Of course, in most bigger churches today, we prevent these natural relationship. Classes, small groups, and activities are so focused by age and affinity that we have many sub-churches within any congregation. Children's church, youth service, college ministry, singles, young marrieds, young families, families with teens, empty nesters, 50+, retirees, widows. We put up walls between the generations, and when they crave interaction, we try to put them in a program.

What if we looked to the past on this one? Perhaps frequent contact between generations would naturally produce cross-generational friendships. Maybe while serving side by side, a young woman could share her dilemma with her older friend. Perhaps a casual conversation at a church dinner could lead to coffee and conversation. Tear down some of the programmed boundaries and let your church get to know one another. Then, you might just see that a mentoring "program" becomes obsolete, replaced by authentic Titus 2 relationships.

Laura Singleton’s passion is the transformation that happens when women get access to God’s Word and God’s Word gets access to women. She was twenty-five when her life was turned upside down by an encounter with Jesus Christ. With an insatiable thirst for scripture and theology, she soon headed to Dallas Theological Seminary to learn more about Jesus, and left with a Th.M. with an emphasis in Media Arts. She, along with two friends from DTS, travel the nation filming the independent documentary Looking for God in America. She loves speaking and teaching and is the author of Insight for Living Ministry’s Meeting God in Familiar Places and hundreds of ads, which pay the bills. Her big strong hubby Paul is a former combat medic, which is handy since Laura’s almost died twice already. She loves photography, travel and her two pugs.

4 Comments

  • SonShine

    If ever there was a blog that screamed YES YES YES
    Laura
    You hit the nail on the head; the church today has lost its way just because they have chosen the isolation way…grouping us by age and generation rather than just allowing us to find our way and our groups on our own. One of my biggest gripes today is the age centered SS classes. It is not only out of character it is, forgive me, not biblically sound or accurate! Being in a new church I can totally relate. Thanks Laura!

  • David Austin

    yes yes yes

    Its not just woman but mens mentoring also.. your comment "Classes, small groups, and activities are so focused by age and affinity that we have many sub-churches within any congregation." is so so true…
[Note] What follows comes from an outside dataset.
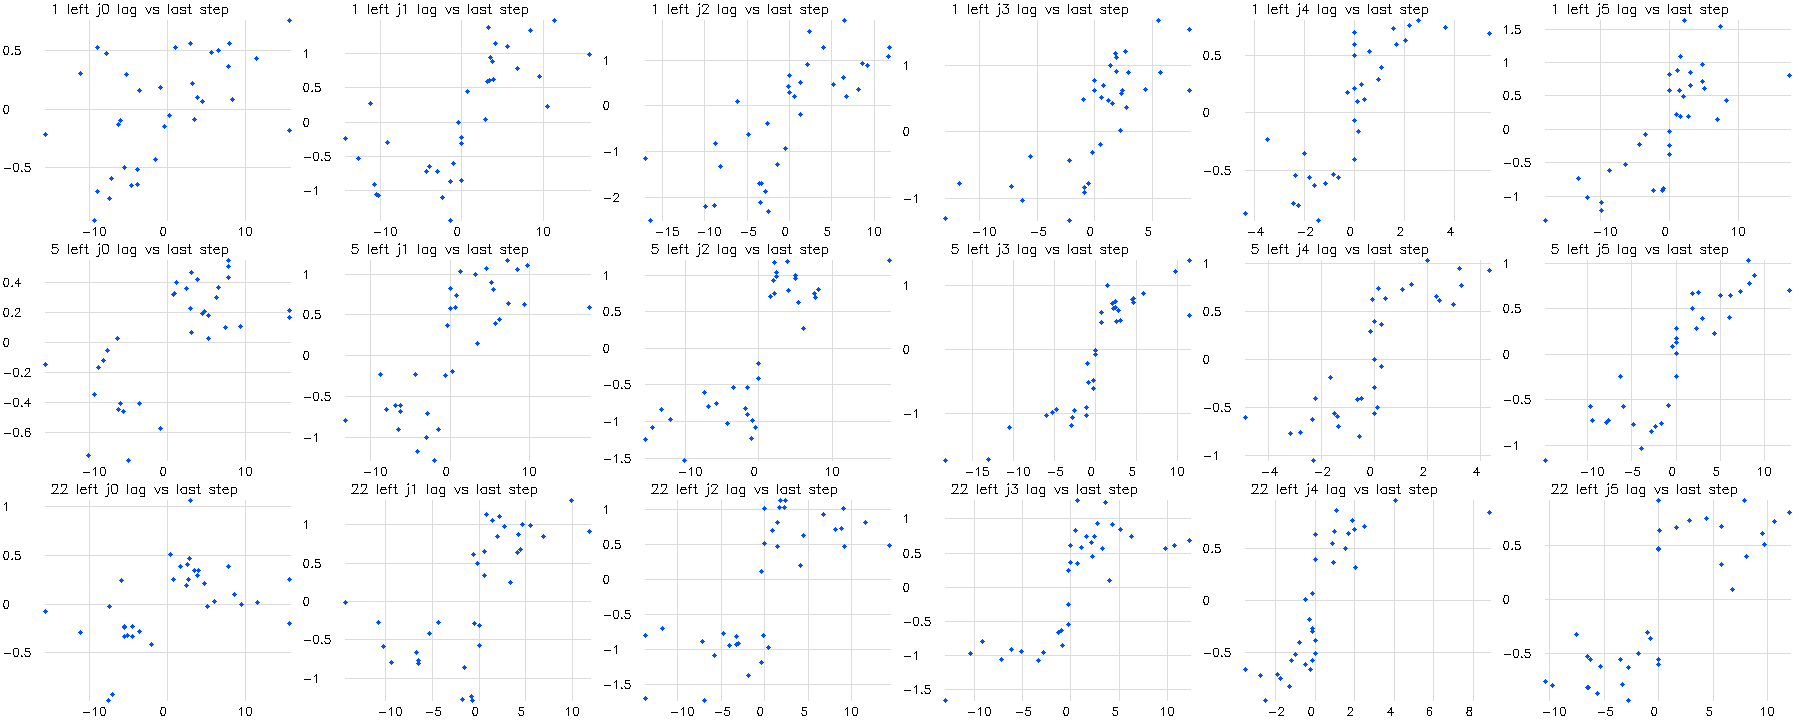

    . Why cant we do some A/B testing and do an experiment that compares the results?

    Any of you pastors or women's leaders willing to accept the challenge and report what you find out? we will post the results here on bible.org for all to see and grow.

  • Sandra Glahn

    Amen!

    i completely. agree. I'm in my first inter-generational Sunday school class and loving it! Just as you say, these natural relationships are forming.